Rabbit in the Moon weaves the two documentary traditions of memoir and reporting to show how history violently intersects with individual lives. (The title refers to a Japanese metaphor that comes to symbolize the ways in which the U.S. government wanted Japanese-American citizens to betray their ethnic identity.) Omori features her own home movies in the film. Scenes of happy, prosperous Japanese-American families seen celebrating the large and small moments of their lives give way to images of people trying to make the best of their new existence amid the cinder block buildings of the Arizona camps, where there was no formal medical care or education. This footage stands in sharp contrast to government films, which, in condescending tones, cite the pleasant living conditions and modern plumbing of the camps.

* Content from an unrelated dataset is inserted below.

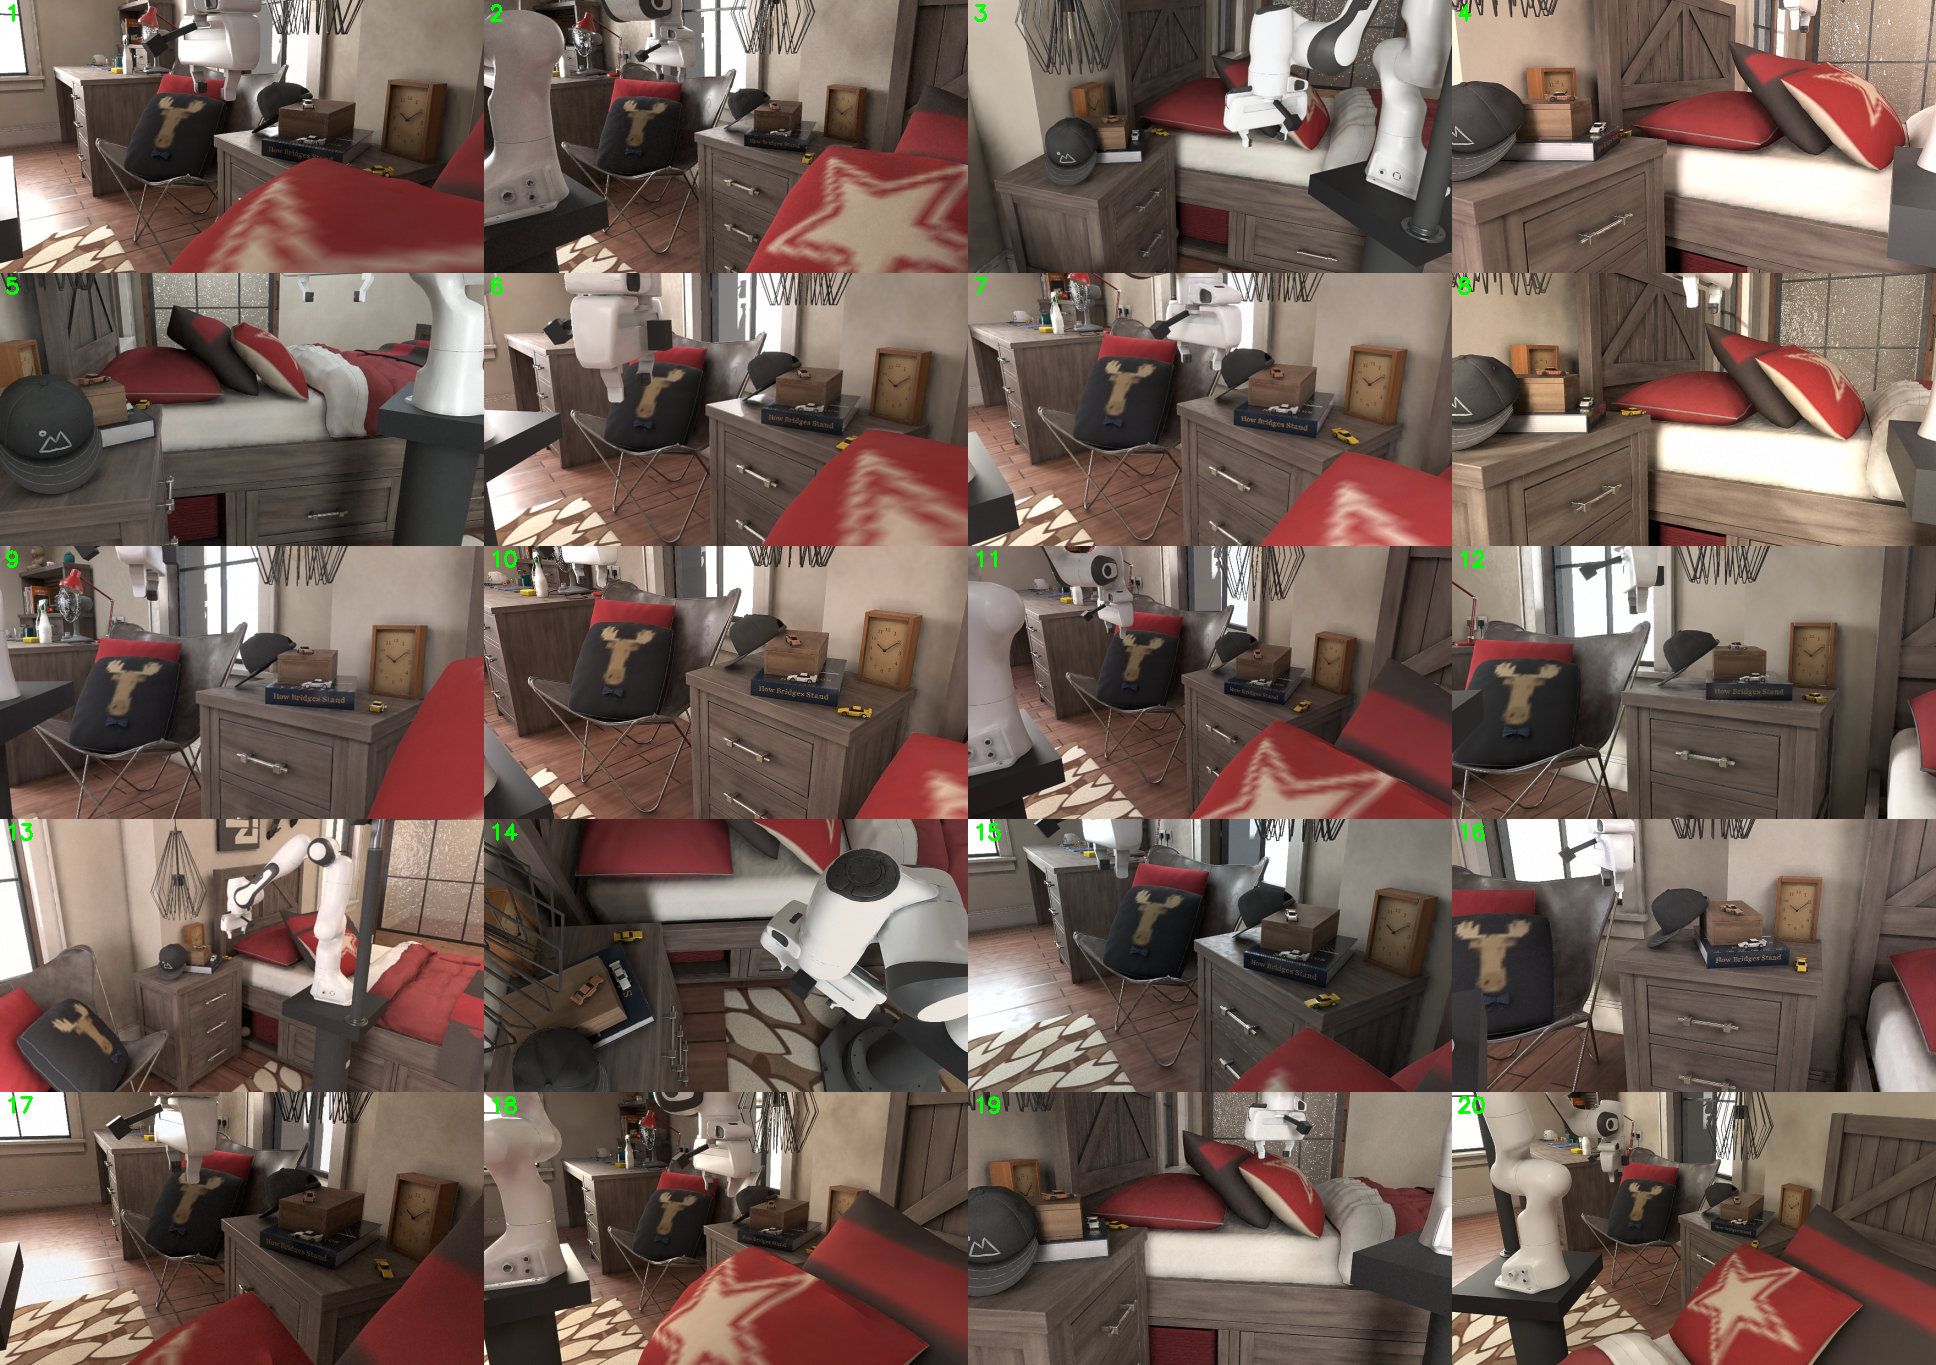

Omori also looks at the strife within the Japanese-American community, beginning with the shift of power from the immigrant parents to their American-born children. She explores the ways in which the infamous loyalty questionnaire, given to detainees in 1943, was a precursor to the tactics used against so-called communists during the McCarthy era. And she revisits the irony of drafting Japanese Americans to fight for a nation that had stripped them and their families of basic Constitutional rights. She also talks to the principals involved in the Manzanar Resistance at a camp in California, where two Japanese-American teens were killed on the anniversary of Pearl Harbor. Omori brings a cinematographer's eye to her own history, replacing the murky communal memory of these years, which she represents with several seconds of black screen, with a new image: a broken pottery shard left behind in the camps, lying next to a delicate origami crane.